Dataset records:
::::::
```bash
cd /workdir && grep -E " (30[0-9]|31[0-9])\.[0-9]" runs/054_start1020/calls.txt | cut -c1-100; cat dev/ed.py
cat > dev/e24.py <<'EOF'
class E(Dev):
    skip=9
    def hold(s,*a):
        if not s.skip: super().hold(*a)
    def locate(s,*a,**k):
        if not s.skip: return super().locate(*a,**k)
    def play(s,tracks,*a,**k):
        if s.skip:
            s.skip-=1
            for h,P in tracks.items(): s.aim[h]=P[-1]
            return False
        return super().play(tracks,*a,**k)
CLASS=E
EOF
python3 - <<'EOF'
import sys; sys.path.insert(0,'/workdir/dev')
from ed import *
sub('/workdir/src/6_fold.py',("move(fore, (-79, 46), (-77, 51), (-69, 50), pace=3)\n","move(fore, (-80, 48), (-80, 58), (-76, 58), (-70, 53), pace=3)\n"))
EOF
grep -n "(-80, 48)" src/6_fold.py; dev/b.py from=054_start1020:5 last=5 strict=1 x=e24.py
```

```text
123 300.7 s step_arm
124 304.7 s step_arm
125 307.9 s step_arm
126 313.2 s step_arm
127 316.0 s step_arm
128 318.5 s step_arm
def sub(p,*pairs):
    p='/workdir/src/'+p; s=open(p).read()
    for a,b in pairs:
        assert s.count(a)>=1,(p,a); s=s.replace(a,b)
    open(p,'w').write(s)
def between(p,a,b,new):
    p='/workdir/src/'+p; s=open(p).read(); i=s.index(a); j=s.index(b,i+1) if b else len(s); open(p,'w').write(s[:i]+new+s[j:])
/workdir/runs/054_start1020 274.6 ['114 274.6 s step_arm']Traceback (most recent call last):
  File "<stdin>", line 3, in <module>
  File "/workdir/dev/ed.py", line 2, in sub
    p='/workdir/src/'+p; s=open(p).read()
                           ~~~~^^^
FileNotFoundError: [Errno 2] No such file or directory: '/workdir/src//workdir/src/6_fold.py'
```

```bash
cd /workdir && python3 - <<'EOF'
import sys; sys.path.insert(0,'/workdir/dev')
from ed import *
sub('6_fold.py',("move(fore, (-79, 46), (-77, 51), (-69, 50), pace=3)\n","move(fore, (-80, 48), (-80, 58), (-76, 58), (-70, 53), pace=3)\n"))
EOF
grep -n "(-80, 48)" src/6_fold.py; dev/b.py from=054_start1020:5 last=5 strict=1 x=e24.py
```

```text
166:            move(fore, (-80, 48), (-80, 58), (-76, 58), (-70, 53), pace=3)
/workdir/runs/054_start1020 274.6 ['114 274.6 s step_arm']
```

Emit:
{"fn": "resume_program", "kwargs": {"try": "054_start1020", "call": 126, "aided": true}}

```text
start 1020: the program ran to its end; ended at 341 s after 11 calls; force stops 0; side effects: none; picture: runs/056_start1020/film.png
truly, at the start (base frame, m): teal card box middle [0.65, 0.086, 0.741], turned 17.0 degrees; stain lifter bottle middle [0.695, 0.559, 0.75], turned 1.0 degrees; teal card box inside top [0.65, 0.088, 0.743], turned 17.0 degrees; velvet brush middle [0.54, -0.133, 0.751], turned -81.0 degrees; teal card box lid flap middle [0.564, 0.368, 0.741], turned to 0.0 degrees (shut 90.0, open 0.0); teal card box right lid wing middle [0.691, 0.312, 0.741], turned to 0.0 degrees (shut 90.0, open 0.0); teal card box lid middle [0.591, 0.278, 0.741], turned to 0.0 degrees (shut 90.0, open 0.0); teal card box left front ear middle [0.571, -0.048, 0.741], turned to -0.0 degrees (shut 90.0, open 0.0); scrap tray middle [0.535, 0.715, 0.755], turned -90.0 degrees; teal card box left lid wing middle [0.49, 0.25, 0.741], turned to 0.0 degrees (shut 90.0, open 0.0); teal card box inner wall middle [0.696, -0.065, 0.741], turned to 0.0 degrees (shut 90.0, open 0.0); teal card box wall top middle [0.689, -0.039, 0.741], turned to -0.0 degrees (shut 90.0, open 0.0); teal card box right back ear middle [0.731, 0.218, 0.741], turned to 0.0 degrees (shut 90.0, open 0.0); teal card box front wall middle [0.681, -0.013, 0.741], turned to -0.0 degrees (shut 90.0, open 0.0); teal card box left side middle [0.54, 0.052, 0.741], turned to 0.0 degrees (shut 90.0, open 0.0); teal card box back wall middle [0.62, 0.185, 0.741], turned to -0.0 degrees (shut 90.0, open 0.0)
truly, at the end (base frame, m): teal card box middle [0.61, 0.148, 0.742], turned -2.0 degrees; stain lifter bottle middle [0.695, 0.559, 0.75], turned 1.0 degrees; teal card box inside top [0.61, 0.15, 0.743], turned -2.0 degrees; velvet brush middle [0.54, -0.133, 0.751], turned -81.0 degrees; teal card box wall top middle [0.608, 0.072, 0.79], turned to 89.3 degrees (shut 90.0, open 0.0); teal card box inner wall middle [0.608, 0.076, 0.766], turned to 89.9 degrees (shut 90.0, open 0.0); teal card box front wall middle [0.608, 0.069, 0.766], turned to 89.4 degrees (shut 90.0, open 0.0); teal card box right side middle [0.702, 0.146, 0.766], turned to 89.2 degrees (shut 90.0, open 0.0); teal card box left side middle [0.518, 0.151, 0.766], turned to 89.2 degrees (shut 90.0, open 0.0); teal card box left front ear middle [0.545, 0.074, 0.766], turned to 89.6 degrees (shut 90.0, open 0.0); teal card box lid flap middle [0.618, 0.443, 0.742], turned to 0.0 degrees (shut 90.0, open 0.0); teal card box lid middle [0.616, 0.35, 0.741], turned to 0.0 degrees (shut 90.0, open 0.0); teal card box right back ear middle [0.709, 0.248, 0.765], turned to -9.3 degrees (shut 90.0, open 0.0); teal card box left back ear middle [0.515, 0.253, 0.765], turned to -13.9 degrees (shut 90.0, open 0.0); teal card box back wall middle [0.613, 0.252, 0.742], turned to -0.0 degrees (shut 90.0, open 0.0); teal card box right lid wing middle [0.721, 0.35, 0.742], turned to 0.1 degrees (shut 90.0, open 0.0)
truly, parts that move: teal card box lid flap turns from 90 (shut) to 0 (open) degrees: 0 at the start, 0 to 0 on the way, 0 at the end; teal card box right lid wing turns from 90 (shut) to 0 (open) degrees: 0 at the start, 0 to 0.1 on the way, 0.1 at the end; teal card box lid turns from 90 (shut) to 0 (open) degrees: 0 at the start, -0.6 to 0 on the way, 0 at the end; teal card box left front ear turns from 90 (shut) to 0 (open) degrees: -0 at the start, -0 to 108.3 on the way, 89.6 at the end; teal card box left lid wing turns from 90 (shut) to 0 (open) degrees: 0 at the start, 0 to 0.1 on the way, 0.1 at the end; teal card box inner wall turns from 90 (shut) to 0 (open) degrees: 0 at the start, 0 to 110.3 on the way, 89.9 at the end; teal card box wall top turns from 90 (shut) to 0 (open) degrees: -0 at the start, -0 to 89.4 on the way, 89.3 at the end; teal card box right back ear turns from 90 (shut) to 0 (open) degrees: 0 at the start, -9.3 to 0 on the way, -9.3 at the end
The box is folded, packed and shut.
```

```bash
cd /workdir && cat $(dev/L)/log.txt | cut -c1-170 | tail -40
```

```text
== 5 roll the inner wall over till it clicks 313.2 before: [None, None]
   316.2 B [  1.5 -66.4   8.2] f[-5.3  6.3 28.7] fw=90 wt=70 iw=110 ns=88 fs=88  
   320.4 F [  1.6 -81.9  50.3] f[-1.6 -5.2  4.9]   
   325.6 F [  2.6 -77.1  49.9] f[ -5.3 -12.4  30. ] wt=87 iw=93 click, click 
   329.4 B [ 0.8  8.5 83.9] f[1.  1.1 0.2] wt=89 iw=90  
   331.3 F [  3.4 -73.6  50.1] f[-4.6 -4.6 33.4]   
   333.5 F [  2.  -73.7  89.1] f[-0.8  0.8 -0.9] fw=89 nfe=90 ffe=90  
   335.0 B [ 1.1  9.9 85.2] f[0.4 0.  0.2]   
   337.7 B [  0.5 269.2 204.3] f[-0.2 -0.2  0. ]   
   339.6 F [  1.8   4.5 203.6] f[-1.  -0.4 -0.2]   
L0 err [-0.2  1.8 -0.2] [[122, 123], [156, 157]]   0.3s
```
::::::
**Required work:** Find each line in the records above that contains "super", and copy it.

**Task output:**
        if not s.skip: super().hold(*a)
        if not s.skip: return super().locate(*a,**k)
        return super().play(tracks,*a,**k)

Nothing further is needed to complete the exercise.